We can also classify all methods for loading web pages into either keyboard-based or mouse-based category. Generally speaking, users have a slight preference for mouse usage.

 

Why do users open new tabs?

1.    Are they looking for a specific URL?

13.95% of new tabs (13,941,404) are opened while the text in the clipboard starts with “http” or “www”, which are very likely to be URL strings. The number is surprisingly high, although it may be caused by previous actions rather than by pasting for loading a specific URL.

2.    Users browse a limited set of domains, and only a small proportion of domains attract most visits

If we represent each user as a single point in the plot where x-axis is the number of pageloads, and y-axis is the number of unique domains visited, we can get the following graph. The dash line (diagonal) is what will happen if users always visit a different domain for each page load. When the users are not so active, pageloads less or around a few hundreds, the number of unique domains grows linearly. However, once users get to browse more, distinct domains tend to be stabilized and saturated.

Globally, we check the visit frequencies of all domains, and find that globally only 17.38% domains (461,133 unique domains in total) take 80% of the total page loads (8,291,541 pageloads in total). It verifies the famous “20-80” law of long tail phenomena.

On the individual level, we are interested in whether a single user performs the browsing movements according to the 20-80 law. For each individual, domains taking 80% of the total page visits is defined as “main domains”. A user can confirm the 20-80 law if the ratio of the number of his main domains to the number of distinct domains is around 20%. According to the following fig., active users browse more web pages everyday, but the number of primary sites they go to decreases proportionally. It suggests that when users visit more sites, they prefer to go to the same sites more frequently. The result supports the existence of a speed-dial new tab page to some extent.

 

Time Spent on New Tabs

According to the study results, on average, users open 2 pages in a new tab before they leave or close it. They load the first web page in 6 seconds (median) after they open new tabs, and stay on the tab for 1 minute (median) once they start browsing. The distributions of these two types of reaction timings display broad tails. The actually mean values are much higher than the medians: users load the first web page in 45 seconds (mean) after they open new tabs, and stay on the tab for 7 minute (mean) once they start browsing, since the outliners and expected noises can vary the mean value a lot.
Meanwhile, how users open a new tab can distinguish 2 groups of mouse-based users and keyboard-based users. The tabs invoked by “Plus Button” and “Double Click on TabBar” represent the group of mouse-based users, and the tabs invoked by “Command+T” represent the the group of keyboard-based users. The results turn out that keyboard-based users act slightly faster than mouse-based ones, and they can stay on the same new tab a bit longer.
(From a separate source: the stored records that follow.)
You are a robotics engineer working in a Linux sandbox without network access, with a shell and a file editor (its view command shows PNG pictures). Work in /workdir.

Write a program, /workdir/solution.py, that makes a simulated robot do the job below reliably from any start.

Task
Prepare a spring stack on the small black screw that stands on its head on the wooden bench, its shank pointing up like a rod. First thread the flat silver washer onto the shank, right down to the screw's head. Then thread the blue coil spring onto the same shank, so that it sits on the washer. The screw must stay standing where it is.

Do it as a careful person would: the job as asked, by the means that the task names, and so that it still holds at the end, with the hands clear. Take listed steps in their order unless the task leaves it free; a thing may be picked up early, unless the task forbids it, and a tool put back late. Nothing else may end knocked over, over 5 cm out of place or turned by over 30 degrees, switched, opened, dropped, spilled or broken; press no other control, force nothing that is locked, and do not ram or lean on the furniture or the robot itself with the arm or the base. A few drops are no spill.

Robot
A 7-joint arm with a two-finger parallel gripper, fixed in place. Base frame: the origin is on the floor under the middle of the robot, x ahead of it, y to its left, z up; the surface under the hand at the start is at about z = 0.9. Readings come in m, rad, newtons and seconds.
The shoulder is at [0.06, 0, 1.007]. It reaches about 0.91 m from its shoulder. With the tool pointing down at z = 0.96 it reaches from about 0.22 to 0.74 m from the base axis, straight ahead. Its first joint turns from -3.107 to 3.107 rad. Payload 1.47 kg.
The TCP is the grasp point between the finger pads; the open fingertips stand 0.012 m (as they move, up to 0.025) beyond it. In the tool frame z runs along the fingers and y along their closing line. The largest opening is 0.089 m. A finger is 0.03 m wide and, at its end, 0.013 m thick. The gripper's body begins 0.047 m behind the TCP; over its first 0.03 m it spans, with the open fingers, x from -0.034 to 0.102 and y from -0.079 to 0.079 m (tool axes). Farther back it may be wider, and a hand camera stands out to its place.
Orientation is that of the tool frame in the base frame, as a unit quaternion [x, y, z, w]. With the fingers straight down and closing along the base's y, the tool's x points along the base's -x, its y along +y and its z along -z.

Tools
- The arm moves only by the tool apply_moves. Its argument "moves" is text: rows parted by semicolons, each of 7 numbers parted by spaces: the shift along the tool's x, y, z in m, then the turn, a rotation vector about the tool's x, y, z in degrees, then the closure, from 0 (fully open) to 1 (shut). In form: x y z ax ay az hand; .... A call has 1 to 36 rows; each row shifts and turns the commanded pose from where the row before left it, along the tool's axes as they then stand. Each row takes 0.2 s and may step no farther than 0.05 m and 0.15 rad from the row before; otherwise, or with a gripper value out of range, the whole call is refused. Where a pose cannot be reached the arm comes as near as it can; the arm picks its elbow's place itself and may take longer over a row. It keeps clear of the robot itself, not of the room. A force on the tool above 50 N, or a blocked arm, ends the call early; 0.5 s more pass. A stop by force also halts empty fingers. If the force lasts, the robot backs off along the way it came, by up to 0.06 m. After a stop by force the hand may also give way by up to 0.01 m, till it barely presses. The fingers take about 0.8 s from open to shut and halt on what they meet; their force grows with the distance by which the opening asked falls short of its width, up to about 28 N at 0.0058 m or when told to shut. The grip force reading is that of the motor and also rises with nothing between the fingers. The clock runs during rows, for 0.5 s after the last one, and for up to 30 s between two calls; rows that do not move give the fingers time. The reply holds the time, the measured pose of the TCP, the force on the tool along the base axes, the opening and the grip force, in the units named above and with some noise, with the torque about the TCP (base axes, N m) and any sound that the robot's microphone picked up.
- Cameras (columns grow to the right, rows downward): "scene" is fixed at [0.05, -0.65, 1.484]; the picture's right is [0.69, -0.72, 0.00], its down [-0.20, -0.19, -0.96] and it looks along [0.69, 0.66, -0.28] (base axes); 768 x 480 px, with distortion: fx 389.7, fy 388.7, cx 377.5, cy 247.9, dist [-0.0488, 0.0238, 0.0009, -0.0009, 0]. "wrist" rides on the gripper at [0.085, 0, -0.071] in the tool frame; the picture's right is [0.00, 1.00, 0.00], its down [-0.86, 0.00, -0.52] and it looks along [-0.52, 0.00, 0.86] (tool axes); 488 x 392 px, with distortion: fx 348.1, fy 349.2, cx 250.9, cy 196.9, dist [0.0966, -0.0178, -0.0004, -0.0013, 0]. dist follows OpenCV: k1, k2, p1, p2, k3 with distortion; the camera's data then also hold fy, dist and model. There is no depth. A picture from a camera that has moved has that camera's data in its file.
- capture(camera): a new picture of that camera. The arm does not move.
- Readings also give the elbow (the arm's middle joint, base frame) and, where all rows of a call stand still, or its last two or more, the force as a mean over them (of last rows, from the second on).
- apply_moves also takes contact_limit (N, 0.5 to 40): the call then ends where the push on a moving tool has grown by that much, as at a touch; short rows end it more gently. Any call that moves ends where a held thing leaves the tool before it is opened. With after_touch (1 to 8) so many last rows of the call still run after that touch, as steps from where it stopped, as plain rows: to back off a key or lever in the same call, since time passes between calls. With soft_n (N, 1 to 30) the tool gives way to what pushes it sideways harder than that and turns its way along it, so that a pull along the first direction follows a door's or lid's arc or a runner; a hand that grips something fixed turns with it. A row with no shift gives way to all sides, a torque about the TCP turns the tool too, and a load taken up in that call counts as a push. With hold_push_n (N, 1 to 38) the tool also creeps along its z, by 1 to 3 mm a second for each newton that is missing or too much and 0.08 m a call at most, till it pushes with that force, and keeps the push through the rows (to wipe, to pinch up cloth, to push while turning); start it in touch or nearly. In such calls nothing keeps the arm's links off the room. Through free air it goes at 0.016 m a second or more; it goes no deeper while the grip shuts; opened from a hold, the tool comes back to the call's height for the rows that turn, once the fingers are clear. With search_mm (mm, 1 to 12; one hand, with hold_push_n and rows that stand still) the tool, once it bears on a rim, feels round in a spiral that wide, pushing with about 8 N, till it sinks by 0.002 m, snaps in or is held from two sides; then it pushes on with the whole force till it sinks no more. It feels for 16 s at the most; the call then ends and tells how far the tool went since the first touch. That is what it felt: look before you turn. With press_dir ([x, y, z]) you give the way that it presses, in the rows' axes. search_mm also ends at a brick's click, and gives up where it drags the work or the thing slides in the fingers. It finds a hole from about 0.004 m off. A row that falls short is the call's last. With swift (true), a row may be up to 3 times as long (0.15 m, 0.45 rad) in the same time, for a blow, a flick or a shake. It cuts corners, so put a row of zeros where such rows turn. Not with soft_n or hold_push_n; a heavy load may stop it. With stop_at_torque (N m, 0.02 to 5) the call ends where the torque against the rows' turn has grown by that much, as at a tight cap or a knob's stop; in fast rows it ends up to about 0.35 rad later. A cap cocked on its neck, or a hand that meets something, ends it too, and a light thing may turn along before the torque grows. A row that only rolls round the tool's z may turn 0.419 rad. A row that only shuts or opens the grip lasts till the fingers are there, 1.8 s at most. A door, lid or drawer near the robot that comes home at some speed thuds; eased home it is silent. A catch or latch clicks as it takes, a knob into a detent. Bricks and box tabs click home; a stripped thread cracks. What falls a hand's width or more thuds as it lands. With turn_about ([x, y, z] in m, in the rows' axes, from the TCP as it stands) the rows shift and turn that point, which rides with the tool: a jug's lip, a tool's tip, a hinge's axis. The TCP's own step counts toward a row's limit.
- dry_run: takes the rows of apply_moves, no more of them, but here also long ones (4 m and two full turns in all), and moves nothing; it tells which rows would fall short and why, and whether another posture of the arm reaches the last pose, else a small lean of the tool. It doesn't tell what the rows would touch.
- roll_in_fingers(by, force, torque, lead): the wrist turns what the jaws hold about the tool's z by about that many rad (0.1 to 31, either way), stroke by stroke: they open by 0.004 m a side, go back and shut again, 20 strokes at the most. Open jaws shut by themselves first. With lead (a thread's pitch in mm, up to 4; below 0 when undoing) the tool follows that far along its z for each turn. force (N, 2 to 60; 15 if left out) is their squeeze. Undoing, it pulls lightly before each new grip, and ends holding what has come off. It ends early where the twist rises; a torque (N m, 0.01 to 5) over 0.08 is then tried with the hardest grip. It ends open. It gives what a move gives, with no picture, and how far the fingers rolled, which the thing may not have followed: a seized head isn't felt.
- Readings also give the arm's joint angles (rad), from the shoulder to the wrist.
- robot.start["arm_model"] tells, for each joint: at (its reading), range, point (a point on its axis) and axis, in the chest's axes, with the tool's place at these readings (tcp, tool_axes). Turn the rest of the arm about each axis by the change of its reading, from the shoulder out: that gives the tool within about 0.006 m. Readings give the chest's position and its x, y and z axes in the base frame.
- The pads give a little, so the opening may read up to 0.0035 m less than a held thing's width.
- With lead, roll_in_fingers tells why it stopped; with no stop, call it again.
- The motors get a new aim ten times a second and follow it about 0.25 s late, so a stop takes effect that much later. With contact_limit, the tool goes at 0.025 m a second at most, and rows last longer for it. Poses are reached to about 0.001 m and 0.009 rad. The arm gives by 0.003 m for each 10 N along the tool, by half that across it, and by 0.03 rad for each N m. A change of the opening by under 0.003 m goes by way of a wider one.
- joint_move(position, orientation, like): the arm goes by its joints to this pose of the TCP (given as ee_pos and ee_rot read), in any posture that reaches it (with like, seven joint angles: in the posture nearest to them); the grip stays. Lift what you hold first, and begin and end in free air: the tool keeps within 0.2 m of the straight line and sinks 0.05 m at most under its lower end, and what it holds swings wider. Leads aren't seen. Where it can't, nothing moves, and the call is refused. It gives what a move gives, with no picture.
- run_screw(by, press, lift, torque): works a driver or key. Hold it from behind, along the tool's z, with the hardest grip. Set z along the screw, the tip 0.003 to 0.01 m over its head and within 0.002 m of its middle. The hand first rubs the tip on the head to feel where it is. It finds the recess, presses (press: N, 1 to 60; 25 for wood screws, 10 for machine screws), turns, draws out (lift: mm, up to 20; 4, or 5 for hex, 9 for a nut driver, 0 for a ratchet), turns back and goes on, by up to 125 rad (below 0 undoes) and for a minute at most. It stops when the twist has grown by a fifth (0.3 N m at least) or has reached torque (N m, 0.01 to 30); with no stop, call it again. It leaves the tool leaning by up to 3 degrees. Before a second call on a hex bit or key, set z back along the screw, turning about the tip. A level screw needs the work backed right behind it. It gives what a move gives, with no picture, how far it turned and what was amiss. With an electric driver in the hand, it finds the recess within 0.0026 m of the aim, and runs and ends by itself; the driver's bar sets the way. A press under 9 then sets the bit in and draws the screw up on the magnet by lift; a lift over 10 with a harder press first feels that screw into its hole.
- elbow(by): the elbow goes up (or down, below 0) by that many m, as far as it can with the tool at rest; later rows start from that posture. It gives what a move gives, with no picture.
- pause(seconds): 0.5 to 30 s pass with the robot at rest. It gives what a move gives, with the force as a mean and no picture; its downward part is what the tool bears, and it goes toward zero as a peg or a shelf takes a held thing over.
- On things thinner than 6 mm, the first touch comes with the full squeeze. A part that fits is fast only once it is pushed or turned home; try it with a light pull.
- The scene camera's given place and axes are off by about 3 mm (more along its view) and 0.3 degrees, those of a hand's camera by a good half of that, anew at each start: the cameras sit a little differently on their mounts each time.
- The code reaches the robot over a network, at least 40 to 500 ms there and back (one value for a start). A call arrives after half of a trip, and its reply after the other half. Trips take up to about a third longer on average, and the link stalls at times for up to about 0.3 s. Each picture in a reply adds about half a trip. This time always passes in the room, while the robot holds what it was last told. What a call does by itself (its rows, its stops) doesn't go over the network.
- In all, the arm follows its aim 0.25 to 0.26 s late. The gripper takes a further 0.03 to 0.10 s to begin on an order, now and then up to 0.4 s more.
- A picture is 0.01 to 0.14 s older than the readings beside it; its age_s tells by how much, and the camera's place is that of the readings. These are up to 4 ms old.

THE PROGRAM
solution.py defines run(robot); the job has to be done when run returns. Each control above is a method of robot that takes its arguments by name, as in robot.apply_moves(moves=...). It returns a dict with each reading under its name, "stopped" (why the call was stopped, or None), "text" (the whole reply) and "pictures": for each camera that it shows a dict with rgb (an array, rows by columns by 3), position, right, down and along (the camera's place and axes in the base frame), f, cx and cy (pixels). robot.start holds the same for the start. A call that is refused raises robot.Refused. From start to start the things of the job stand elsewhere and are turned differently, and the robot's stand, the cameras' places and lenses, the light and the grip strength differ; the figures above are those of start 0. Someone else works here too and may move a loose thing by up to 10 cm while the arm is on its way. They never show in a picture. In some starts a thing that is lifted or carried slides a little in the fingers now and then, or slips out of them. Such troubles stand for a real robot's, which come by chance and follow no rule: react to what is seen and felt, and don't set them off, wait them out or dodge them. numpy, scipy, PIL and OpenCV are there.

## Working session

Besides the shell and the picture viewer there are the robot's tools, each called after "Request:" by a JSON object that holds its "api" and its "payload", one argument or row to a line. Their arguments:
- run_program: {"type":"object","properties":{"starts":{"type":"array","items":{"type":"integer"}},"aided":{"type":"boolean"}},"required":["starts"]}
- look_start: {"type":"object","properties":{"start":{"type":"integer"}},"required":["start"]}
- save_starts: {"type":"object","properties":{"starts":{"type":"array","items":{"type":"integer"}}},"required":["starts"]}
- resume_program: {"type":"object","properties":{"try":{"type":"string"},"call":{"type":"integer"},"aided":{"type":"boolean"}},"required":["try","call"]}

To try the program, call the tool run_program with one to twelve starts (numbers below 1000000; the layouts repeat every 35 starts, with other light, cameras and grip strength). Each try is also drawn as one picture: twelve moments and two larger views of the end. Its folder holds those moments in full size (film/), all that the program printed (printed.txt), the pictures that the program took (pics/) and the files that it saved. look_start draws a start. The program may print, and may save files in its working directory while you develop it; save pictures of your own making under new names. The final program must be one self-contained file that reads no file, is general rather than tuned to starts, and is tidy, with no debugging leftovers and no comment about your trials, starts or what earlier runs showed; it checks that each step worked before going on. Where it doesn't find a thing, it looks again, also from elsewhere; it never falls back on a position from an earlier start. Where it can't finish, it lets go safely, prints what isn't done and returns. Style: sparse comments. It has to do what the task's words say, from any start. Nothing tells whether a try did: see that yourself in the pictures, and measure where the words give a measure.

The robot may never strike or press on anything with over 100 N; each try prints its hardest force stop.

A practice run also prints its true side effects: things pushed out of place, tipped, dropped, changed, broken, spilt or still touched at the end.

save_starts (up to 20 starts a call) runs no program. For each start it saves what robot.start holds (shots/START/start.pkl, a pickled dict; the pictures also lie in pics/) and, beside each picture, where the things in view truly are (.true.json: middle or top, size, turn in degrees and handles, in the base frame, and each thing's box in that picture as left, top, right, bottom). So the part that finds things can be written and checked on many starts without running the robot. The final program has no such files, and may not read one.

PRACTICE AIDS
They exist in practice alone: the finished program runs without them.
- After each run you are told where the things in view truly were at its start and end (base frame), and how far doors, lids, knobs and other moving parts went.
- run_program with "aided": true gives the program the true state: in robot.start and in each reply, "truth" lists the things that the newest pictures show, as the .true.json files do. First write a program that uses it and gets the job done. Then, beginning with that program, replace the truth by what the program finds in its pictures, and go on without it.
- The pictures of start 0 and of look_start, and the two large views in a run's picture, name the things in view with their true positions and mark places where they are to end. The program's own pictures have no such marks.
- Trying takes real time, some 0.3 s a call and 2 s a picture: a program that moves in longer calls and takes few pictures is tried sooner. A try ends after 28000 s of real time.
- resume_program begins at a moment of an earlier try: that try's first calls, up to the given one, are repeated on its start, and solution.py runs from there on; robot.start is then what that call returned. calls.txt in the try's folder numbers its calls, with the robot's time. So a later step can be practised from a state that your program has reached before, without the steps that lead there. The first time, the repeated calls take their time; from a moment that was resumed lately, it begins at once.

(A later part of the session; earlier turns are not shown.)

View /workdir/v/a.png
The study is preliminary study for redesign requirement of the new tab pages in Firefox. We detect user behavior patterns of how they use the new tabs, including how they load a new page, broadness of domain visited, and the timing of different actions. In the following New Tab Multivariate Test, we will do a comparison between several designs of the new tab page, and more research questions will be answered, including whether too much information in the new tab may distract users from the original target or not.